Your Bank Can Freeze Funds In Your Account When You File Chapter 7
One fact pattern I see repeatedly are clients who filed a Chapter 7 case and then find out to their horror that their bank, to whom they do NOT owe any money, has frozen the funds in their account. How can this happen?
Doesn’t the automatic stay prevent this?
Whenever this happens, I immediately know that they either represented themselves, or have an inexperienced attorney representing them.
Beware: Wells Fargo Bank Freezes Accounts
At the present time, there are only a couple of institutions that do this (and one of them is Wells Fargo Bank).
And how can they do this?
The reason this is allowed is a rather esoteric and legalistic one. It basically has to do with the bank holding the funds as a custodian for the bankruptcy trustee.
The funds are not taken; they are just frozen until such a time as the Bankruptcy Trustee directs the bank to turn them over, or “abandons” the asset back to the debtor.
In most cases the debtor has an exemption which can protect the funds in the bank account. But there may be several weeks or even months where they will not have access to these funds, and this can cause obvious problems paying the rent/mortgage and other necessary obligations.

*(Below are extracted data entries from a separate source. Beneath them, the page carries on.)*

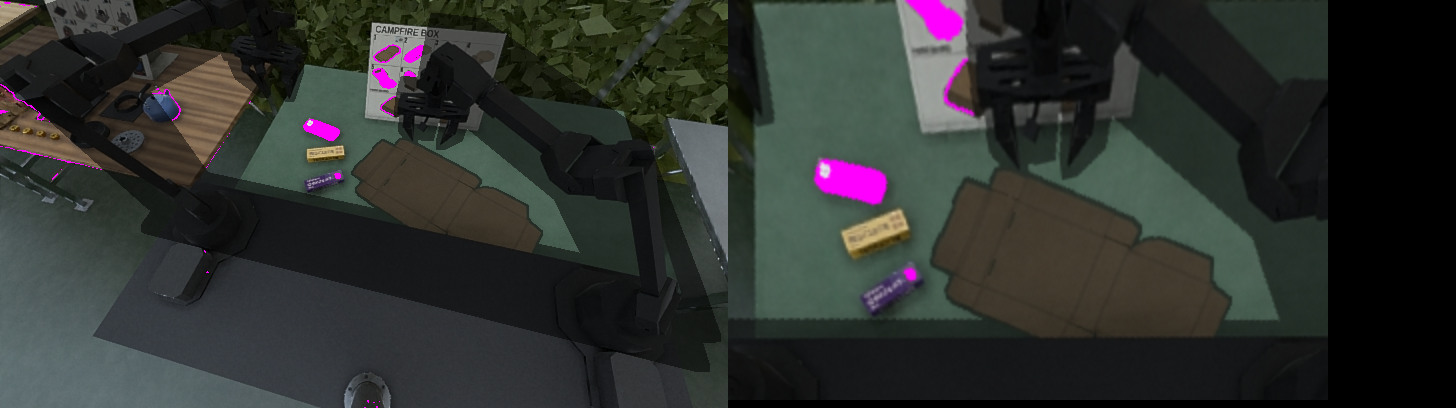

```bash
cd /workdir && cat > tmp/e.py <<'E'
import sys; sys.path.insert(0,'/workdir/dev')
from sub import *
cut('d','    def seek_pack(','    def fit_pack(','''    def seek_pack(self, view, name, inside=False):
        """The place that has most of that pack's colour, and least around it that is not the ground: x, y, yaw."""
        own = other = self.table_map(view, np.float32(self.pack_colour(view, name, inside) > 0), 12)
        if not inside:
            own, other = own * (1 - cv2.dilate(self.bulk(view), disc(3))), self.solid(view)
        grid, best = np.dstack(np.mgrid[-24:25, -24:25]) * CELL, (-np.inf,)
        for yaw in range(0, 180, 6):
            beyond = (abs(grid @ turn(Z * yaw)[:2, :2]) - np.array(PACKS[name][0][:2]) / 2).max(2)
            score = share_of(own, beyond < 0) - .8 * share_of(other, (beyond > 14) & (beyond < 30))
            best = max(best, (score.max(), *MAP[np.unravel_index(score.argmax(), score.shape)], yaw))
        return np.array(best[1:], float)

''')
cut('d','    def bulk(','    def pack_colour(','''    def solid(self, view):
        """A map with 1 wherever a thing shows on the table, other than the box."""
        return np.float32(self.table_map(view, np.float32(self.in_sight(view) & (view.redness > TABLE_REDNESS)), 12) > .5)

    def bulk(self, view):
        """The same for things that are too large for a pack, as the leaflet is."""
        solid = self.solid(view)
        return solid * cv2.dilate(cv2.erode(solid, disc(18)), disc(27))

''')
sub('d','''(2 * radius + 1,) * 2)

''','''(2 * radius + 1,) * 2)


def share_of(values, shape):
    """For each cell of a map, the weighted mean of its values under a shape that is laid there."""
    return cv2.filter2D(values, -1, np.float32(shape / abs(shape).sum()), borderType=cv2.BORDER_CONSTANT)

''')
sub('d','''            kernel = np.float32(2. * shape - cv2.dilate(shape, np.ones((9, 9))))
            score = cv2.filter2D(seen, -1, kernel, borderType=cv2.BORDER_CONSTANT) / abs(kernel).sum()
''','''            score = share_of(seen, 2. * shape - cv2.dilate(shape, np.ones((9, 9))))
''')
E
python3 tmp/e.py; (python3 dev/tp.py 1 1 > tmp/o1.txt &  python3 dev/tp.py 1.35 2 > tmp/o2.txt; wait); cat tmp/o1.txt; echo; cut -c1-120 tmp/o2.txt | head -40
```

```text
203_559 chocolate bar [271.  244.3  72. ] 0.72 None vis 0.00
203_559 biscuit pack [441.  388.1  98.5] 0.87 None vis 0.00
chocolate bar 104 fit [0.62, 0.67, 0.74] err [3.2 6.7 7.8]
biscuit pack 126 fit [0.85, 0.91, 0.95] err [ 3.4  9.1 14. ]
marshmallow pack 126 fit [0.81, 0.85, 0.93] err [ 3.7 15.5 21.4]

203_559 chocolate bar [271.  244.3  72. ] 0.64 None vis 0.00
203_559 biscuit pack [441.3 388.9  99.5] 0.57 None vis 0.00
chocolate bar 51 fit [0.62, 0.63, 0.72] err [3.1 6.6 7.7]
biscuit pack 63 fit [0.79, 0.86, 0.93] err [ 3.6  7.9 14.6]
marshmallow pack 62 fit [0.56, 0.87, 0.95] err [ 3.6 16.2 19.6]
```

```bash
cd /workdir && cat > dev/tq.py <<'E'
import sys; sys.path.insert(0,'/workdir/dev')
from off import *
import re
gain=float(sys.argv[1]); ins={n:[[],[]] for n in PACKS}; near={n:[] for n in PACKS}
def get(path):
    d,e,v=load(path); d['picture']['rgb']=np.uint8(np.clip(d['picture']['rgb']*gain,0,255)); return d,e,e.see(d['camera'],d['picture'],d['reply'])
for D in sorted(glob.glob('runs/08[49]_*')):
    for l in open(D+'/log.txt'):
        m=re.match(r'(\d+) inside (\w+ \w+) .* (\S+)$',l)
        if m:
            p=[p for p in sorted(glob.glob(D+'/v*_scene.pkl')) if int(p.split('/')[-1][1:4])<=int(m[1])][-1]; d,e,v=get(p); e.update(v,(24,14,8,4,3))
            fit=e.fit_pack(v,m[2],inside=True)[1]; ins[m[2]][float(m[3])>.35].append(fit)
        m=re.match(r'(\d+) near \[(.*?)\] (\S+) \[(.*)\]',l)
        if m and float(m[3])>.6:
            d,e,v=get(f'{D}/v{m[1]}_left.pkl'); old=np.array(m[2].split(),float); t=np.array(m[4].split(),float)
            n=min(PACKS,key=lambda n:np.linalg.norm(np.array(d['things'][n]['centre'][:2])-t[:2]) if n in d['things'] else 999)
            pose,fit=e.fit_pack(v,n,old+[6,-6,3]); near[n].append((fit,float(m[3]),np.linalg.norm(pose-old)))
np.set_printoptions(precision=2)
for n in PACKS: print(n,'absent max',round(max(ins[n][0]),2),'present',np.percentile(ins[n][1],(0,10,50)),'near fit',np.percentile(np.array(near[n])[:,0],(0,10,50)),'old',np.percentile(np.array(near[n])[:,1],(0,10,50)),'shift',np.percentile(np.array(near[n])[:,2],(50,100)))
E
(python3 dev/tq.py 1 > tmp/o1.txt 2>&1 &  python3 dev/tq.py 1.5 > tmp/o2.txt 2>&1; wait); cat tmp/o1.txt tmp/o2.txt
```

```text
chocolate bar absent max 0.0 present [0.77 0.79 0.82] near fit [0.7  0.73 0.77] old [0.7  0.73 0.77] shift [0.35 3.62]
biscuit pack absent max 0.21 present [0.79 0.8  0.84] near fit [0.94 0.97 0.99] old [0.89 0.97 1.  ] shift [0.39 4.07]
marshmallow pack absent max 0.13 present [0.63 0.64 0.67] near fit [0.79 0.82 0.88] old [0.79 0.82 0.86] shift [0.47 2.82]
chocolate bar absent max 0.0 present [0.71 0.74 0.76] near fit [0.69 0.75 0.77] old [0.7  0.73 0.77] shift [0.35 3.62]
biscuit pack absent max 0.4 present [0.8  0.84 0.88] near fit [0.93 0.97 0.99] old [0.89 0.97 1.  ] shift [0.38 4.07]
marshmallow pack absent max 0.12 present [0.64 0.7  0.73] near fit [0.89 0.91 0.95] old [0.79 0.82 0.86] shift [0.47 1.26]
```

The obvious solution to this is to simply make sure that there isn’t a large amount sitting in one of these accounts on the date one’s bankruptcy case is filed. This is something almost any experienced bankruptcy attorney will advise his/her clients.
It is worth noting, however, that the above “freeze” only affects funds in a debtor’s bank account on the date the case is filed. It does not affect funds deposited after.